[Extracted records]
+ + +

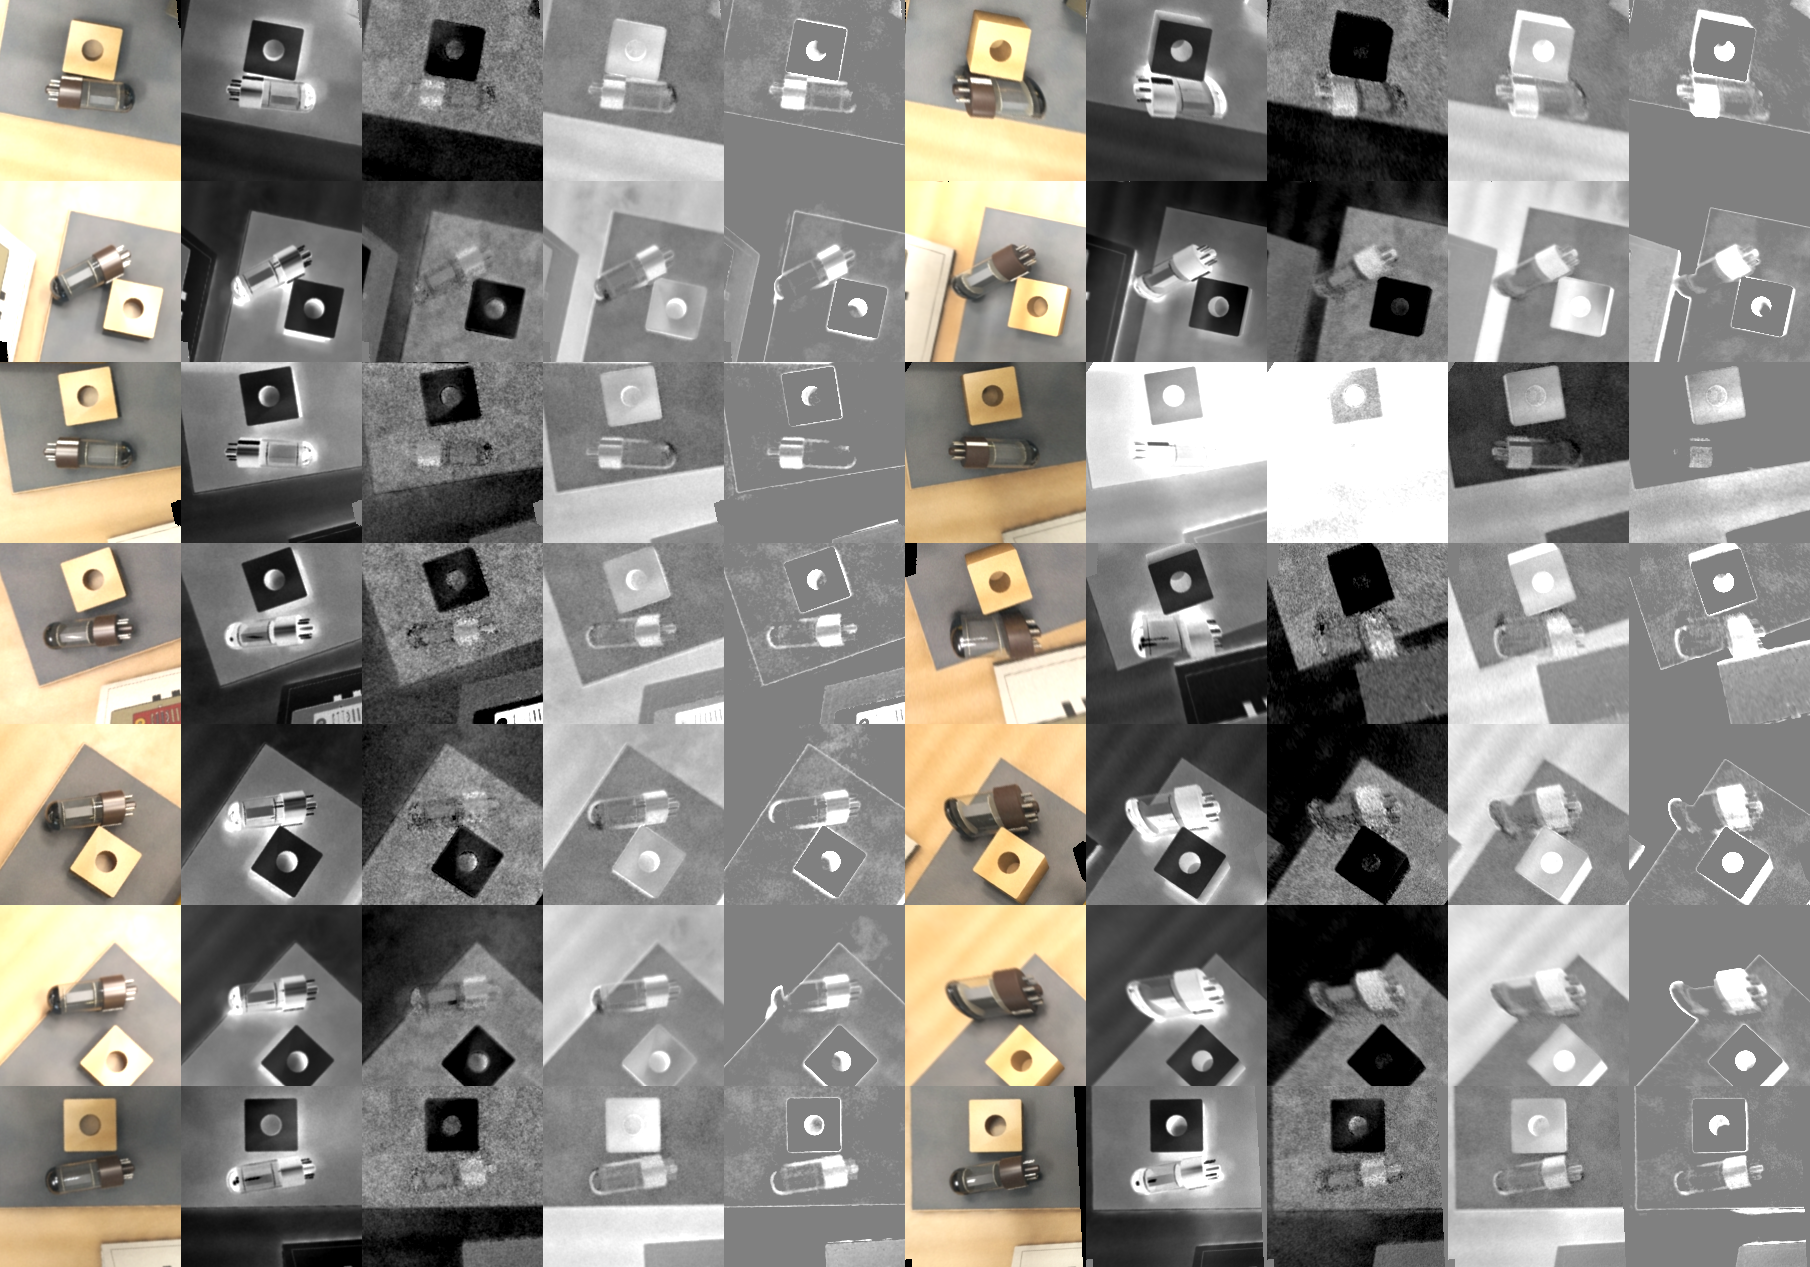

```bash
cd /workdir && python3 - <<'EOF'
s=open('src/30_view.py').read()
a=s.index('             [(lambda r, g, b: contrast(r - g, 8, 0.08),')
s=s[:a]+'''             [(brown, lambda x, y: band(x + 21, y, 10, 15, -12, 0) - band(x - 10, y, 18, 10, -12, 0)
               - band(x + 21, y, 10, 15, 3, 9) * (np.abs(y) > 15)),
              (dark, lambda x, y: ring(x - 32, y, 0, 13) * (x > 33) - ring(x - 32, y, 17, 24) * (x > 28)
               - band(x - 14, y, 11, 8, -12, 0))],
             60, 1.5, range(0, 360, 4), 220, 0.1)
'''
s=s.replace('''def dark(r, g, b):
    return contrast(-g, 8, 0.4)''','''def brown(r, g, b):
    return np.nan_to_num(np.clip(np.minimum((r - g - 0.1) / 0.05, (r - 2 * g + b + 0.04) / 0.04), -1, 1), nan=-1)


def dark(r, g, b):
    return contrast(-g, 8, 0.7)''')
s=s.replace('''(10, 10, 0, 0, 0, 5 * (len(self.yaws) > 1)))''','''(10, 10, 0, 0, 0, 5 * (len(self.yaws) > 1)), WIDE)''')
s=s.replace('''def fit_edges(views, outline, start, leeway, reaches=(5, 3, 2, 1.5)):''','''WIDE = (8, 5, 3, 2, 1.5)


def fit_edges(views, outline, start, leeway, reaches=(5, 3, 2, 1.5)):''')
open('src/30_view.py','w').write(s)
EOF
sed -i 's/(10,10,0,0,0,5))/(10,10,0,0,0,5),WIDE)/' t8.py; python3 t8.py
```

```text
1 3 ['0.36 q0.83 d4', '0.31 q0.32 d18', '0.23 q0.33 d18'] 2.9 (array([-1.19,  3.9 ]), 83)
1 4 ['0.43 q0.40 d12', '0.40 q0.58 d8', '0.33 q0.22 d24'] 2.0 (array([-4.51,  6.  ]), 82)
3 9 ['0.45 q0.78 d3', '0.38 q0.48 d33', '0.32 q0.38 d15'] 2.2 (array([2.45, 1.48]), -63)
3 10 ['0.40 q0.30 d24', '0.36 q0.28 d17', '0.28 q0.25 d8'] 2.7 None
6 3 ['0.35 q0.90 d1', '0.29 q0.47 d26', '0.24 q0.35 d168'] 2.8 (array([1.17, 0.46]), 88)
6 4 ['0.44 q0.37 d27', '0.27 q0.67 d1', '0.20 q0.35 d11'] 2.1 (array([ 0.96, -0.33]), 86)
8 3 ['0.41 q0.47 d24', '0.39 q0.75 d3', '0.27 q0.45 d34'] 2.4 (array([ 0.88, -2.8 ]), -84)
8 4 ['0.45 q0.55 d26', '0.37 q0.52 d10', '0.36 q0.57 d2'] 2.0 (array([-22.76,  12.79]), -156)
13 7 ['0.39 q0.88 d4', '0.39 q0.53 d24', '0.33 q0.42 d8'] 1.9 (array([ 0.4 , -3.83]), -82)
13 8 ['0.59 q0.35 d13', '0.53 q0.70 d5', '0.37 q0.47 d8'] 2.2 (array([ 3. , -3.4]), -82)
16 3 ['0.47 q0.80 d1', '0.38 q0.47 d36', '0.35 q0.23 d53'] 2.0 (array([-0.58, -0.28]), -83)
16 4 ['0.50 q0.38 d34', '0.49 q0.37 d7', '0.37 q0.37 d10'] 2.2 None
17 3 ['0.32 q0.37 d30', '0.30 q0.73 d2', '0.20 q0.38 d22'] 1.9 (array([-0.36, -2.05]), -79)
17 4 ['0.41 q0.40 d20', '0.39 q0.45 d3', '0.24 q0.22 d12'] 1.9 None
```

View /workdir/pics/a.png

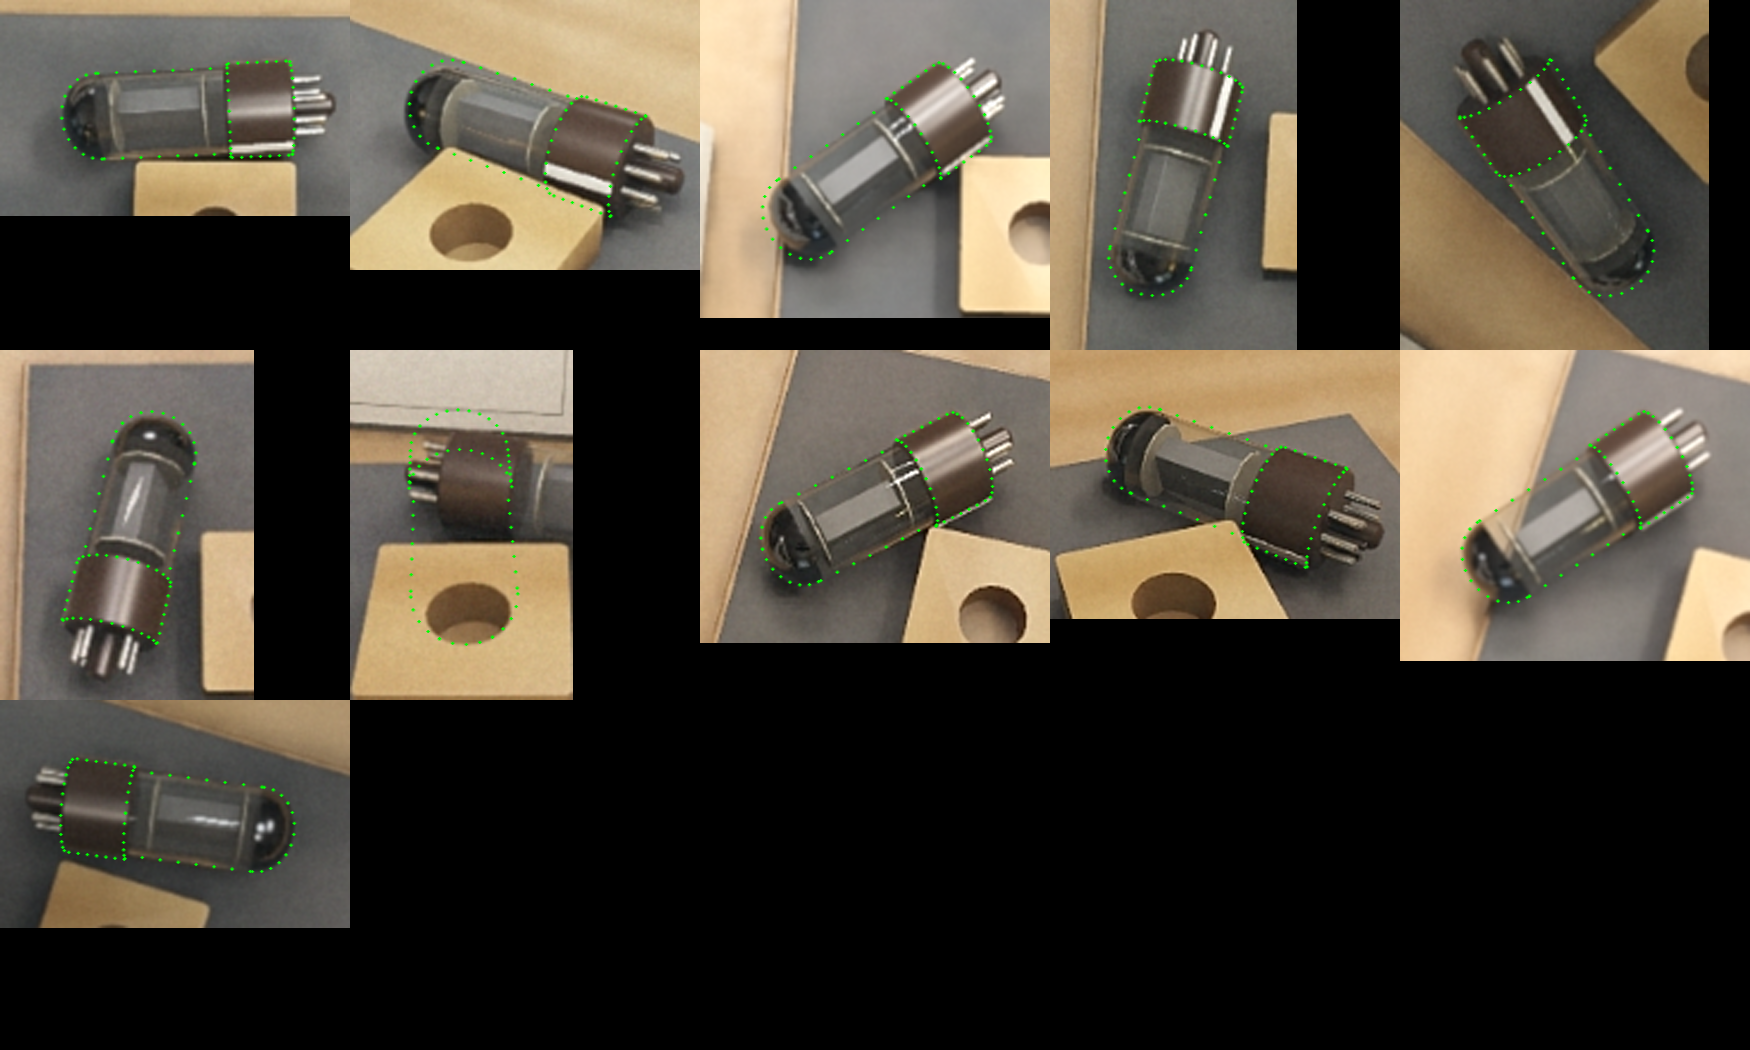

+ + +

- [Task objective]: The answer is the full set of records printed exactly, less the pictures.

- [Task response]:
```bash
cd /workdir && python3 - <<'EOF'
s=open('src/30_view.py').read()
a=s.index('             [(lambda r, g, b: contrast(r - g, 8, 0.08),')
s=s[:a]+'''             [(brown, lambda x, y: band(x + 21, y, 10, 15, -12, 0) - band(x - 10, y, 18, 10, -12, 0)
               - band(x + 21, y, 10, 15, 3, 9) * (np.abs(y) > 15)),
              (dark, lambda x, y: ring(x - 32, y, 0, 13) * (x > 33) - ring(x - 32, y, 17, 24) * (x > 28)
               - band(x - 14, y, 11, 8, -12, 0))],
             60, 1.5, range(0, 360, 4), 220, 0.1)
'''
s=s.replace('''def dark(r, g, b):
    return contrast(-g, 8, 0.4)''','''def brown(r, g, b):
    return np.nan_to_num(np.clip(np.minimum((r - g - 0.1) / 0.05, (r - 2 * g + b + 0.04) / 0.04), -1, 1), nan=-1)


def dark(r, g, b):
    return contrast(-g, 8, 0.7)''')
s=s.replace('''(10, 10, 0, 0, 0, 5 * (len(self.yaws) > 1)))''','''(10, 10, 0, 0, 0, 5 * (len(self.yaws) > 1)), WIDE)''')
s=s.replace('''def fit_edges(views, outline, start, leeway, reaches=(5, 3, 2, 1.5)):''','''WIDE = (8, 5, 3, 2, 1.5)


def fit_edges(views, outline, start, leeway, reaches=(5, 3, 2, 1.5)):''')
open('src/30_view.py','w').write(s)
EOF
sed -i 's/(10,10,0,0,0,5))/(10,10,0,0,0,5),WIDE)/' t8.py; python3 t8.py
```

```text
1 3 ['0.36 q0.83 d4', '0.31 q0.32 d18', '0.23 q0.33 d18'] 2.9 (array([-1.19,  3.9 ]), 83)
1 4 ['0.43 q0.40 d12', '0.40 q0.58 d8', '0.33 q0.22 d24'] 2.0 (array([-4.51,  6.  ]), 82)
3 9 ['0.45 q0.78 d3', '0.38 q0.48 d33', '0.32 q0.38 d15'] 2.2 (array([2.45, 1.48]), -63)
3 10 ['0.40 q0.30 d24', '0.36 q0.28 d17', '0.28 q0.25 d8'] 2.7 None
6 3 ['0.35 q0.90 d1', '0.29 q0.47 d26', '0.24 q0.35 d168'] 2.8 (array([1.17, 0.46]), 88)
6 4 ['0.44 q0.37 d27', '0.27 q0.67 d1', '0.20 q0.35 d11'] 2.1 (array([ 0.96, -0.33]), 86)
8 3 ['0.41 q0.47 d24', '0.39 q0.75 d3', '0.27 q0.45 d34'] 2.4 (array([ 0.88, -2.8 ]), -84)
8 4 ['0.45 q0.55 d26', '0.37 q0.52 d10', '0.36 q0.57 d2'] 2.0 (array([-22.76,  12.79]), -156)
13 7 ['0.39 q0.88 d4', '0.39 q0.53 d24', '0.33 q0.42 d8'] 1.9 (array([ 0.4 , -3.83]), -82)
13 8 ['0.59 q0.35 d13', '0.53 q0.70 d5', '0.37 q0.47 d8'] 2.2 (array([ 3. , -3.4]), -82)
16 3 ['0.47 q0.80 d1', '0.38 q0.47 d36', '0.35 q0.23 d53'] 2.0 (array([-0.58, -0.28]), -83)
16 4 ['0.50 q0.38 d34', '0.49 q0.37 d7', '0.37 q0.37 d10'] 2.2 None
17 3 ['0.32 q0.37 d30', '0.30 q0.73 d2', '0.20 q0.38 d22'] 1.9 (array([-0.36, -2.05]), -79)
17 4 ['0.41 q0.40 d20', '0.39 q0.45 d3', '0.24 q0.22 d12'] 1.9 None
```

View /workdir/pics/a.png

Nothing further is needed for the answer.